Lets do a quick comparison:
Aspirin
- Used for 110 years
- Kills approximately 500 people every year in the US
- Purchased by children at any drug store or grocers
- Gastrointestinal bleeding
- Headaches
- Peptic ulcers
- Reyes Syndrome in under 19's when treating fever
- Irreversible liver damage
- Nausea and vomiting
- Abdominal pain
Cannabis
- Used for approximately 6000 years
- Has never killed anyone in the history of mankind
- Is a Schedule 1 drug in the US and remains illegal in many countries
- Approximately four hours of reduced cognitive ability and short term memory loss
- Paranoia in some first time users ("freaking out")
- Euphoria
- Dry mouth
- Bloodshot eyes
- Laughter
- Creative impulse
- Hunger
- Tiredness
- Forgetfulness
Cannabis causes no known damage to the human body unlike legal medications
Legalizing Cannabis would be bad for Drug Dealers
Contrary to some popular belief, legalizing Cannabis would be detrimental on a drug dealers pocket. Drug dealers rely on there being a black market to get a good price for their product. If made legal, the price of cannabis would go down, because there would be less or no risk of getting caught with it and - if the government sold and regulated it - competition.

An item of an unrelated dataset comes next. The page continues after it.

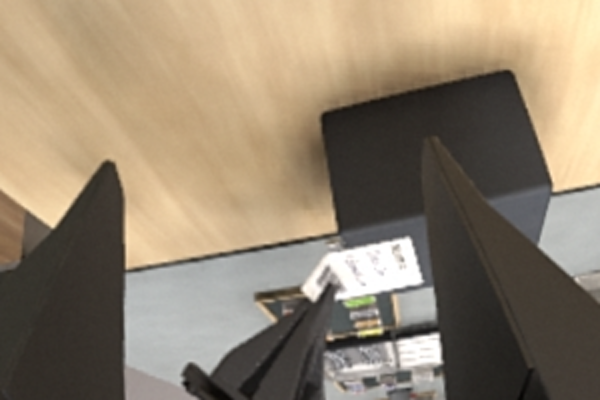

Cannabis is not a gateway drug
However, the drug prohibition in most countries can give it the gateway effect. The black market created by the prohibition forces hard drig dealers to sell soft drugs, hence prohibition is the gateway, not cannabis itself.
Statistically for 104 Americans that have tried cannabis only 1 is a regular cocaine user and less that 1 is a heroin user. Surely that does not constitute cannabis as a gateway drug.
Here are the problems that may arise when cannabis is illegal:
- People who use cannabis regardless of the prohibition can come in contact with other illegal hard drugs and substances that are actually harmful to the human body (i.e. through drug dealers).
- And because cannabis is a soft drug, people who use it and see that it is not as damaging as the government says, may think that other drugs are as soft. Especially in the United States where cannabis is a schedule 1 drug along with Cocaine and Heroin, the two most damaging illegal drugs known to man.
A real world example of this is the drug policy in the Netherlands. Since choosing to tolerate the use of cannabis, Holland has lower drug use figures than the United States, which has a very strong handed and oppressive approach to drug policy.
This has happened for two reasons:
- Cannabis is freely available to the people in coffee shops where there are no hard drugs available
- The government separates cannabis into a soft category acknowledging the low risk it poses. Other drugs are put into a hard category because of the high risk they pose.
Even then, hard drug use is treated as a public health problem and not a criminal one, addicts are given clean needles to stop the spread of HIV, AIDS and Hepatitis and offered treatment. This has led to fewer deaths, fewer addicts and more demand for treatment.
Another theory for the gateway effect is as a persons tolerance for marijuana grows, the drug will begin to have less of an effect, causing them to want to try something harder. However, as any decent cannabis user knows, if one starts using a different strain of cannabis, the effects will be similar to the first time the user tried it. The tolerance only builds up per strain.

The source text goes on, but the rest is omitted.